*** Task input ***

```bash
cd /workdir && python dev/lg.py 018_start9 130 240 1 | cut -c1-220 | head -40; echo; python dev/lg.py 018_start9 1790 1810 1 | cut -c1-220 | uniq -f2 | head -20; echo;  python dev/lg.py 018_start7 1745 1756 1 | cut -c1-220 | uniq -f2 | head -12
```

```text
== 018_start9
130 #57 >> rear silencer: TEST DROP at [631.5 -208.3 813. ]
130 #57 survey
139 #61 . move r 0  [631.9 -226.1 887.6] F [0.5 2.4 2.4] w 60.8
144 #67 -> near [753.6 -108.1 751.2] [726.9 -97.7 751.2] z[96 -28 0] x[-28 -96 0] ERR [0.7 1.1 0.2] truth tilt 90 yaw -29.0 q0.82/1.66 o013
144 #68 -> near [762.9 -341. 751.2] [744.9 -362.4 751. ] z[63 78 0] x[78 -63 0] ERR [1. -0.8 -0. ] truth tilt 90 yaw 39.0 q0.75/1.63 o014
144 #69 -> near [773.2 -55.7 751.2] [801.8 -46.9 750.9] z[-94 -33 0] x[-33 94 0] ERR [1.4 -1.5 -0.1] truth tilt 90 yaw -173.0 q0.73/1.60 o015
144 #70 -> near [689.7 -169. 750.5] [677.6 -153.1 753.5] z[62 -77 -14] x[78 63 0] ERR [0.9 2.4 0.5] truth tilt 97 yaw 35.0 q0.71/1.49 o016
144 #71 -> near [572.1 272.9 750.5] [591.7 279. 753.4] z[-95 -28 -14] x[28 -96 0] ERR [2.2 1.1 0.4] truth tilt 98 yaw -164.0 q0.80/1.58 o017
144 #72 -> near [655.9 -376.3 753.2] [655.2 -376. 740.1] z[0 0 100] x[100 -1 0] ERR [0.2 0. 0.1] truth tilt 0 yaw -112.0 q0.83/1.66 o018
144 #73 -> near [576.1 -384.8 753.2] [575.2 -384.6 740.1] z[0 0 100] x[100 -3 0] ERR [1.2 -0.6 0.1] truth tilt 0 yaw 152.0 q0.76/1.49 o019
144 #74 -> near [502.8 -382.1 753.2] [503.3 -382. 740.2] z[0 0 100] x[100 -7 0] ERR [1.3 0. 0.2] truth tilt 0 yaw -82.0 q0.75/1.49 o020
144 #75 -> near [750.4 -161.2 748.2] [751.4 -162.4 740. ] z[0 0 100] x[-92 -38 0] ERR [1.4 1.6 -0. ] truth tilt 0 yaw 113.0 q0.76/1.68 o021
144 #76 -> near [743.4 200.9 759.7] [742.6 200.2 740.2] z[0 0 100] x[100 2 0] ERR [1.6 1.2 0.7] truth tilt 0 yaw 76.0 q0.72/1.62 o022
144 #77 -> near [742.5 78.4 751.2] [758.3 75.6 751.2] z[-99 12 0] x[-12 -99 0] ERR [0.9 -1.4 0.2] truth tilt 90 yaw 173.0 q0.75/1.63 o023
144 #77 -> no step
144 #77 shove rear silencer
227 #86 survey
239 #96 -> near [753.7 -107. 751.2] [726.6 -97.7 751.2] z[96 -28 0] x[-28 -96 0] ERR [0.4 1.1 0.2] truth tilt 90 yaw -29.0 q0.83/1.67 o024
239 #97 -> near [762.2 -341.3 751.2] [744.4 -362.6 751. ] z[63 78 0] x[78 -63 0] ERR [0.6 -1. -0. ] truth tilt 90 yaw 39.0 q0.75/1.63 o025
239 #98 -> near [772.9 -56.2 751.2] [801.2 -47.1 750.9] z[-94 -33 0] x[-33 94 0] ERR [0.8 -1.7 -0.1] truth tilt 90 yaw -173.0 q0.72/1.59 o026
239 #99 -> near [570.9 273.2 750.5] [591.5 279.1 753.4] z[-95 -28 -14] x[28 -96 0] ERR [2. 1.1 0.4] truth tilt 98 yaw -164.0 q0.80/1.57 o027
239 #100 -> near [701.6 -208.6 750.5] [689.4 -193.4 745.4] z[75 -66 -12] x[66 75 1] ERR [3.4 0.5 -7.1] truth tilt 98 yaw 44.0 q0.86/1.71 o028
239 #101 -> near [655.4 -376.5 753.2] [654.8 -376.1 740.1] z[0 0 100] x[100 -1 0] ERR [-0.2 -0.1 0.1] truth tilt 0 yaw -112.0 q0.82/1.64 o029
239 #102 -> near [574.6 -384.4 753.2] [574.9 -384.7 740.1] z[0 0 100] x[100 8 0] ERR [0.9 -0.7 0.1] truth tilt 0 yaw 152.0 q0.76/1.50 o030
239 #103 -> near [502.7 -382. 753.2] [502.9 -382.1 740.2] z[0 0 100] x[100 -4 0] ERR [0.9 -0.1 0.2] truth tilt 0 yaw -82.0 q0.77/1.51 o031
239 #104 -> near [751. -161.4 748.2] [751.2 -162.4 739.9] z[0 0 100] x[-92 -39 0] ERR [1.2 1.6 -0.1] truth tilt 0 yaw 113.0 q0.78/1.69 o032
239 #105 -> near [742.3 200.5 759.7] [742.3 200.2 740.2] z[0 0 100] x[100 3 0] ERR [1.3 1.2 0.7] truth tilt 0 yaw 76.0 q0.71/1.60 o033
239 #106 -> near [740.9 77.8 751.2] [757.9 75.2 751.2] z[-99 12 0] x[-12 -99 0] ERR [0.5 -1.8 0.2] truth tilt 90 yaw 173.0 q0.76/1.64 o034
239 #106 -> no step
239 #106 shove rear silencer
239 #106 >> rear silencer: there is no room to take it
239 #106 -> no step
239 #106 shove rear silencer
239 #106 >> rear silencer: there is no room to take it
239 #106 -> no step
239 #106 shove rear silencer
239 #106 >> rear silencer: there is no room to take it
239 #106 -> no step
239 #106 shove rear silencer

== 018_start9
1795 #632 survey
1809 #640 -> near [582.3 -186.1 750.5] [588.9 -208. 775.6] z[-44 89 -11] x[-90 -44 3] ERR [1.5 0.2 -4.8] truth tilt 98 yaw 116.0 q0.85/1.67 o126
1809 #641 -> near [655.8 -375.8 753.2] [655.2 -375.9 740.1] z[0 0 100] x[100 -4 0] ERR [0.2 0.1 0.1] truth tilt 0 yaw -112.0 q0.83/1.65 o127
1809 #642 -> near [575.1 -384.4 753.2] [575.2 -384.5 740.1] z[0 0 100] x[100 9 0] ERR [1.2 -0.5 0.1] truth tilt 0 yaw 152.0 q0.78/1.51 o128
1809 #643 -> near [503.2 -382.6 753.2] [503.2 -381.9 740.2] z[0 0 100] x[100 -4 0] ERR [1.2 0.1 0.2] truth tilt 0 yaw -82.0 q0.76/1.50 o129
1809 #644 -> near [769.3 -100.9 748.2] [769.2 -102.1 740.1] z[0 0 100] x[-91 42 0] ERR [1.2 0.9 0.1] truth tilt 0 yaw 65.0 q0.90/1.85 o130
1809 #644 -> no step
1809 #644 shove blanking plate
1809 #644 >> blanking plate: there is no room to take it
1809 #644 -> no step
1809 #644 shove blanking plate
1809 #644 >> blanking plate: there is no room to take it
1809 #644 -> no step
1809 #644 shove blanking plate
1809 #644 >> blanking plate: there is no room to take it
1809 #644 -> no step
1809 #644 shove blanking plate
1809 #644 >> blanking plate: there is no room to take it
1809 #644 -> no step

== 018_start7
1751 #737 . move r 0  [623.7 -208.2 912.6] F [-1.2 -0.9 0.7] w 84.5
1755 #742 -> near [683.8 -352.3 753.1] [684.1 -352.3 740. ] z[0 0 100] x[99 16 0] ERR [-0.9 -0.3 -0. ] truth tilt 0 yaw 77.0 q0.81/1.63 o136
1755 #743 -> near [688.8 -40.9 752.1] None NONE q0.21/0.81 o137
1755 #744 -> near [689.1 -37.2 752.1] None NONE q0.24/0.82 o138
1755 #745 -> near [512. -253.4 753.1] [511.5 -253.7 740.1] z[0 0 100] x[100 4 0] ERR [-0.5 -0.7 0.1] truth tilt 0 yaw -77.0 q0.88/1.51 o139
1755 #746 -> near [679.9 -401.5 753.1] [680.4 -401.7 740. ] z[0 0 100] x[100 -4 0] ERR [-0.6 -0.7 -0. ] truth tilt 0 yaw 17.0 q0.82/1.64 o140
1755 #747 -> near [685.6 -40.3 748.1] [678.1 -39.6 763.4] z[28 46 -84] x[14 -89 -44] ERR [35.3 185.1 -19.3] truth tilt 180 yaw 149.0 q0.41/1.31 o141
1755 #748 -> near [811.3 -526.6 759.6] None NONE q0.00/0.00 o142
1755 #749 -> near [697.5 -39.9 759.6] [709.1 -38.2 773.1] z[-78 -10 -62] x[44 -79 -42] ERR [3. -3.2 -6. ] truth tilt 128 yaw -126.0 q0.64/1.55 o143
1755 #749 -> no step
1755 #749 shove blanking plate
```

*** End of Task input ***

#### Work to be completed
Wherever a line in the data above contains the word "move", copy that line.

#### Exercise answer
139 #61 . move r 0  [631.9 -226.1 887.6] F [0.5 2.4 2.4] w 60.8
1751 #737 . move r 0  [623.7 -208.2 912.6] F [-1.2 -0.9 0.7] w 84.5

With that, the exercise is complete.